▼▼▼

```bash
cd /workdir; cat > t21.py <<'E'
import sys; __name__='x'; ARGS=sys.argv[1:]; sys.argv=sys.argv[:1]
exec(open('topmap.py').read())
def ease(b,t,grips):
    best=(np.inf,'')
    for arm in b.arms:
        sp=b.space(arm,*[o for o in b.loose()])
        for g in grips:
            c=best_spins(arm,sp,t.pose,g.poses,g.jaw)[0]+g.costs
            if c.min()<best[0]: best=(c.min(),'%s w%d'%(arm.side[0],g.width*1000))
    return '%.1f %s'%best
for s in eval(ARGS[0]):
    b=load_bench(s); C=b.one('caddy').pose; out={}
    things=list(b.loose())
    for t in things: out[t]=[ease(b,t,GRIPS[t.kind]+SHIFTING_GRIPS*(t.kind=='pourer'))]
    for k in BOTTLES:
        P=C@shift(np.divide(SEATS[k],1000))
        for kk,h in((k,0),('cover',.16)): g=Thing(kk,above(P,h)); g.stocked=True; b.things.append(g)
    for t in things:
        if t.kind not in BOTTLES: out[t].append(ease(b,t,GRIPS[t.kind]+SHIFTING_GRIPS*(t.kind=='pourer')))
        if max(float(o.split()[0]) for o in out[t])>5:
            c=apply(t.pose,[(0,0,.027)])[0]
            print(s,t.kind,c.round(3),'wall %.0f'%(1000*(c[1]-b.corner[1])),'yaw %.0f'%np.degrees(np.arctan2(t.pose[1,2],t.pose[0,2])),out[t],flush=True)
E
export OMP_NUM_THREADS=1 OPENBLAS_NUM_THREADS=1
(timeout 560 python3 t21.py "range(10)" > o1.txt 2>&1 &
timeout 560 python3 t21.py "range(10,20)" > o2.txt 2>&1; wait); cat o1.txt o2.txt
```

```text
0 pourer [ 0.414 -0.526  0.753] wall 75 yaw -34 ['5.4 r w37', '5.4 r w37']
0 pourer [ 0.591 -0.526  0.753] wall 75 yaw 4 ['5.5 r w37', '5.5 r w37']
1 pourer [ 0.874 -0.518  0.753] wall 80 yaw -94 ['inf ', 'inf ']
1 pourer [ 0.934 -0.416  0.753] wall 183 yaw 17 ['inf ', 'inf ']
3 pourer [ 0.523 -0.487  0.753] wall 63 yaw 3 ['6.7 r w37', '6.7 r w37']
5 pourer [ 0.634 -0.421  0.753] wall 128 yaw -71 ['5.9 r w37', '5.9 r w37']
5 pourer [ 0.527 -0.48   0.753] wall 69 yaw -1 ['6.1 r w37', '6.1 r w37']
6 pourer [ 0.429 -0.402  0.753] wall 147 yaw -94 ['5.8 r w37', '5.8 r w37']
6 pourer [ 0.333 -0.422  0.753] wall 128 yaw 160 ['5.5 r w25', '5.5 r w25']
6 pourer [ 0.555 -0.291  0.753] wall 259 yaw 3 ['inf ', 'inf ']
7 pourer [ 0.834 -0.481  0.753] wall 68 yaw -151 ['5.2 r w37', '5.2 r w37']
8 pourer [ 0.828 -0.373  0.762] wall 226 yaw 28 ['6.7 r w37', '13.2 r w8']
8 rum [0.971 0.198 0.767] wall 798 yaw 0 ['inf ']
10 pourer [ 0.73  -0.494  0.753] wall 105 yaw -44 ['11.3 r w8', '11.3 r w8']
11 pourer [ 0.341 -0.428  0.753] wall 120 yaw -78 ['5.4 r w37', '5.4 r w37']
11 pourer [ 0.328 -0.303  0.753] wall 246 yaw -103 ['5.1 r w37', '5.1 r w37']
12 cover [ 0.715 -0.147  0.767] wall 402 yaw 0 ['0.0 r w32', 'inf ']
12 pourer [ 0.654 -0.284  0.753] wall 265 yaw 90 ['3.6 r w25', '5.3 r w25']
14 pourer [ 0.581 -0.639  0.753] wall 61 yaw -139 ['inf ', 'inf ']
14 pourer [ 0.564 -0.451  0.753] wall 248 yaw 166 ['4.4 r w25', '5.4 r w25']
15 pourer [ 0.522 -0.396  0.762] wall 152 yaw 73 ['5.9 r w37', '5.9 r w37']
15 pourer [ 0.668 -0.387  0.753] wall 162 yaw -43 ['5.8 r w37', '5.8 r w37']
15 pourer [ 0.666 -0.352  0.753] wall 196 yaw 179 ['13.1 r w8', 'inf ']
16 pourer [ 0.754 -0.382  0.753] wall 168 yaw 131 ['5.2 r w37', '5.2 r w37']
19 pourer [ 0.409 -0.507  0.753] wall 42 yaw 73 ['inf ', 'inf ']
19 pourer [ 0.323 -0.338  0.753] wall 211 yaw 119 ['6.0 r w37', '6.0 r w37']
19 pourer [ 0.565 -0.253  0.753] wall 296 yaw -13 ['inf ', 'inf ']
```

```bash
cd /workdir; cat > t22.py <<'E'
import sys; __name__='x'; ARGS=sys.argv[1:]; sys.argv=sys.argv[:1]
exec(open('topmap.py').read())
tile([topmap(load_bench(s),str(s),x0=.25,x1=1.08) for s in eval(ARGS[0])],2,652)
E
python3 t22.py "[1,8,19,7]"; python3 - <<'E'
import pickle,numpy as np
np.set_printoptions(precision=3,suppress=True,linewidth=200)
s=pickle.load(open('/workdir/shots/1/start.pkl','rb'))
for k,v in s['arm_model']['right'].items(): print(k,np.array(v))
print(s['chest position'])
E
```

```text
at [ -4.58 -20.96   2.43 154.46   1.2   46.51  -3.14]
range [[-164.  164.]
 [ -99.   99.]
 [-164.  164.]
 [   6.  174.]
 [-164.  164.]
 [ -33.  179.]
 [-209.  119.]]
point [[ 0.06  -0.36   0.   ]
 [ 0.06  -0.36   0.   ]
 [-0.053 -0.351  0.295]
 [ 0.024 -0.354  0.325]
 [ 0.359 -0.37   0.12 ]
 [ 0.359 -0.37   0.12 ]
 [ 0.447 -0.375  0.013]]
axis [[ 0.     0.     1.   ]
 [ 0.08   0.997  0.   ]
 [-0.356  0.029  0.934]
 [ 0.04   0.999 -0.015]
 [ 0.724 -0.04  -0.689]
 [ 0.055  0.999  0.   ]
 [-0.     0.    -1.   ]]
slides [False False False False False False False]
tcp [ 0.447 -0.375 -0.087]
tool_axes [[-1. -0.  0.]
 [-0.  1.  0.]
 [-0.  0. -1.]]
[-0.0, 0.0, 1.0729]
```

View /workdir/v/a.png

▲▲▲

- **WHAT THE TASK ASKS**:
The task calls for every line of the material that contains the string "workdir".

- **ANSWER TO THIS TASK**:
cd /workdir; cat > t21.py <<'E'
cd /workdir; cat > t22.py <<'E'
s=pickle.load(open('/workdir/shots/1/start.pkl','rb'))
View /workdir/v/a.png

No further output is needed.